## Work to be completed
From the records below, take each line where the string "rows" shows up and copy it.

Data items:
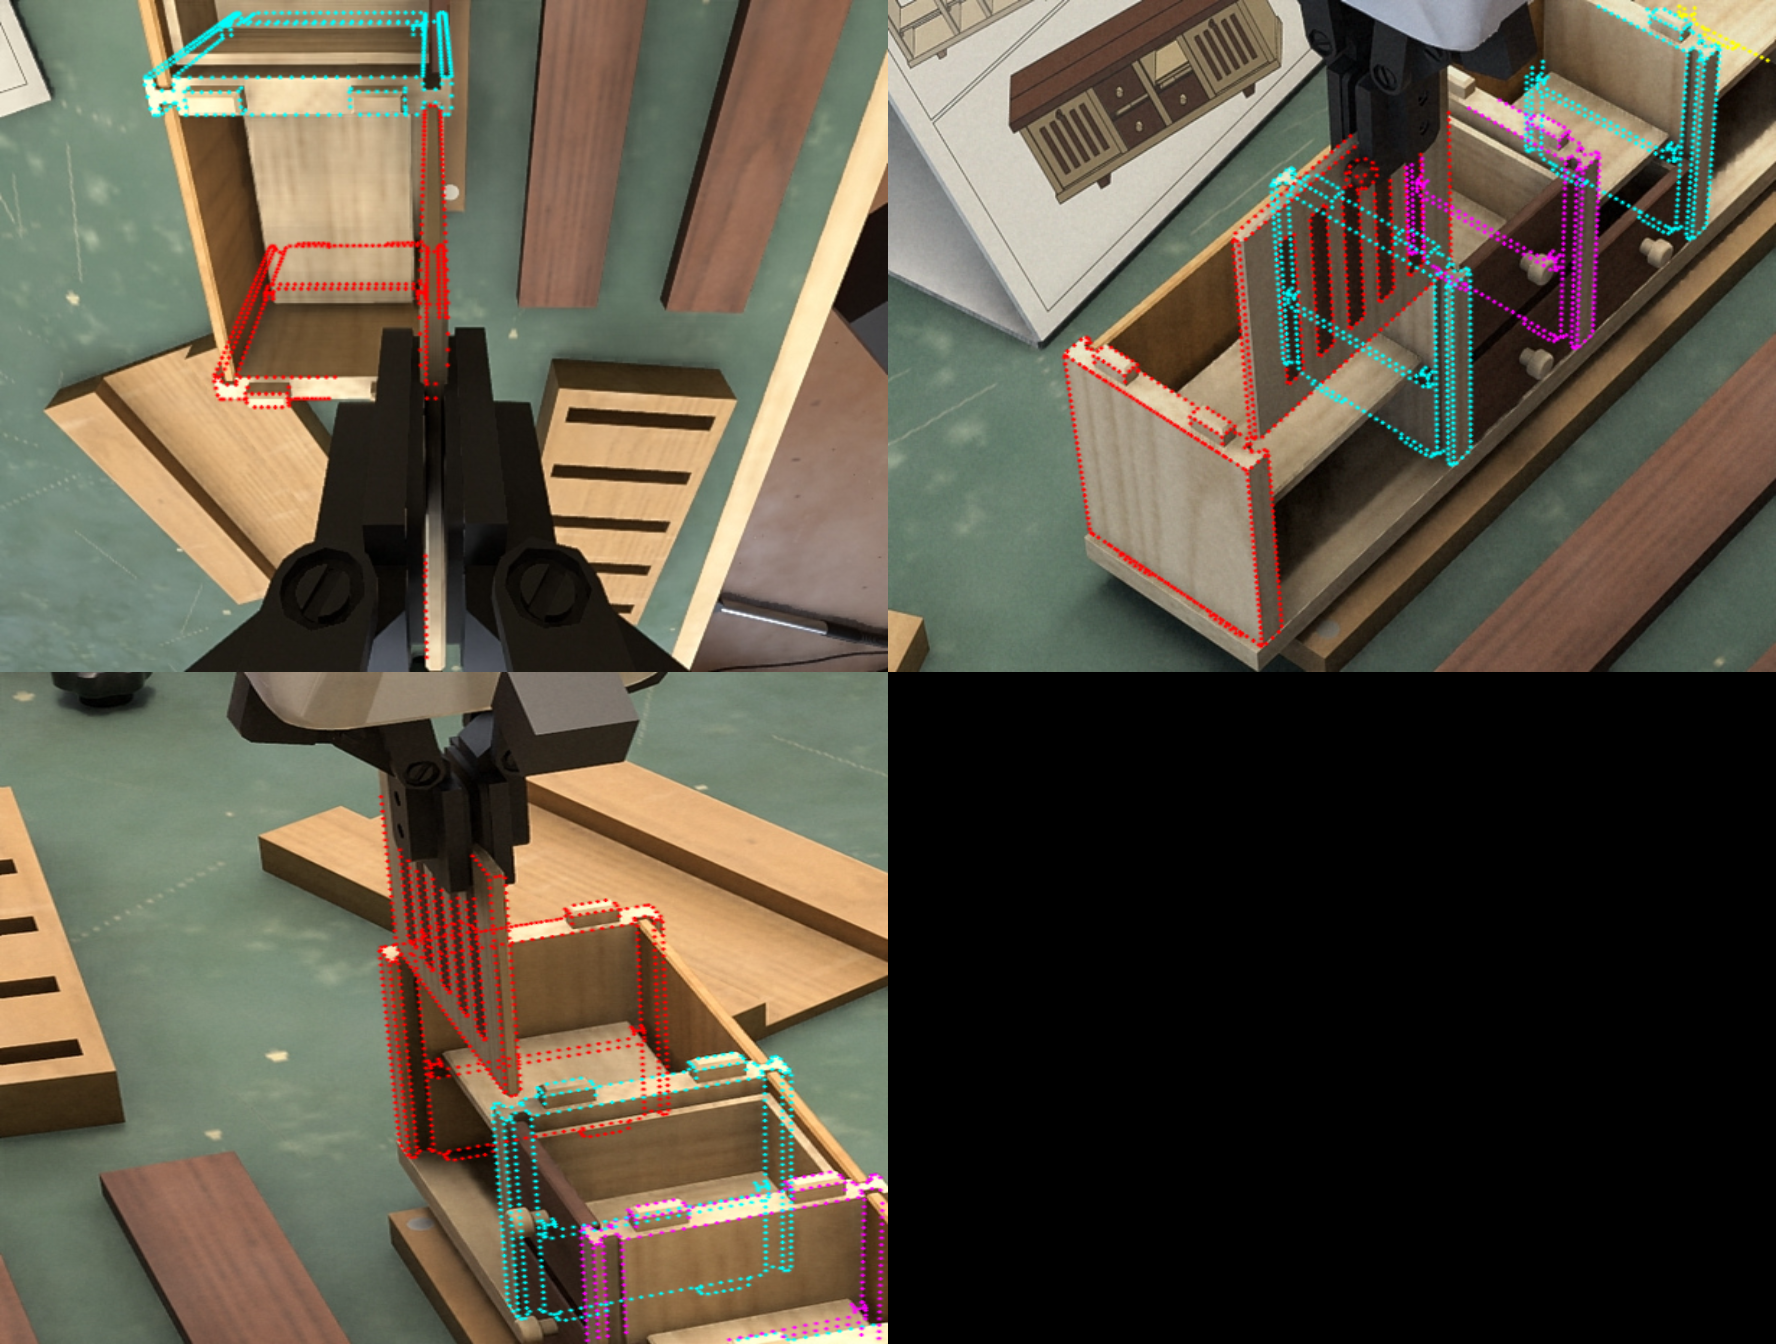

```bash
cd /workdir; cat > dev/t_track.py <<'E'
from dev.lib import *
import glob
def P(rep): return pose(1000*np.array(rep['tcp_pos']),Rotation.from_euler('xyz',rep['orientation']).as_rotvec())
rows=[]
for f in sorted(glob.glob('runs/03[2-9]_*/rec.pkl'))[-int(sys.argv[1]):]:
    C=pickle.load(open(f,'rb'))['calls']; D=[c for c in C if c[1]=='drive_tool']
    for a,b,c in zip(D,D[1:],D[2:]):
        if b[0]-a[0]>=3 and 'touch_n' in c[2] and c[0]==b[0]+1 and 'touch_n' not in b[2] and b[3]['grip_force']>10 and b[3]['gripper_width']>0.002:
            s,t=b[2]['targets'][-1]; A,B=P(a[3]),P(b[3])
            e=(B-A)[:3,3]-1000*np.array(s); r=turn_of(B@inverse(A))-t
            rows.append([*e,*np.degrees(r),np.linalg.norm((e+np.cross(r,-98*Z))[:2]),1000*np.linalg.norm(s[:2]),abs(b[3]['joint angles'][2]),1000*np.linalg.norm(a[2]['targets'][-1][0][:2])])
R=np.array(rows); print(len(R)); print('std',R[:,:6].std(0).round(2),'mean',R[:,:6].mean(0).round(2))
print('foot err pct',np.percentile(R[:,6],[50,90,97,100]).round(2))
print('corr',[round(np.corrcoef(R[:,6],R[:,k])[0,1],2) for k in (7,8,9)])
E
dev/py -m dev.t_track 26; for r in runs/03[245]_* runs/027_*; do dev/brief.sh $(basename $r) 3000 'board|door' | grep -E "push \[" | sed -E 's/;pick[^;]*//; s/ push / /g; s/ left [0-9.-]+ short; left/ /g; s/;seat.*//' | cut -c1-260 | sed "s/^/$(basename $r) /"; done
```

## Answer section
rows=[]
            rows.append([*e,*np.degrees(r),np.linalg.norm((e+np.cross(r,-98*Z))[:2]),1000*np.linalg.norm(s[:2]),abs(b[3]['joint angles'][2]),1000*np.linalg.norm(a[2]['targets'][-1][0][:2])])
R=np.array(rows); print(len(R)); print('std',R[:,:6].std(0).round(2),'mean',R[:,:6].mean(0).round(2))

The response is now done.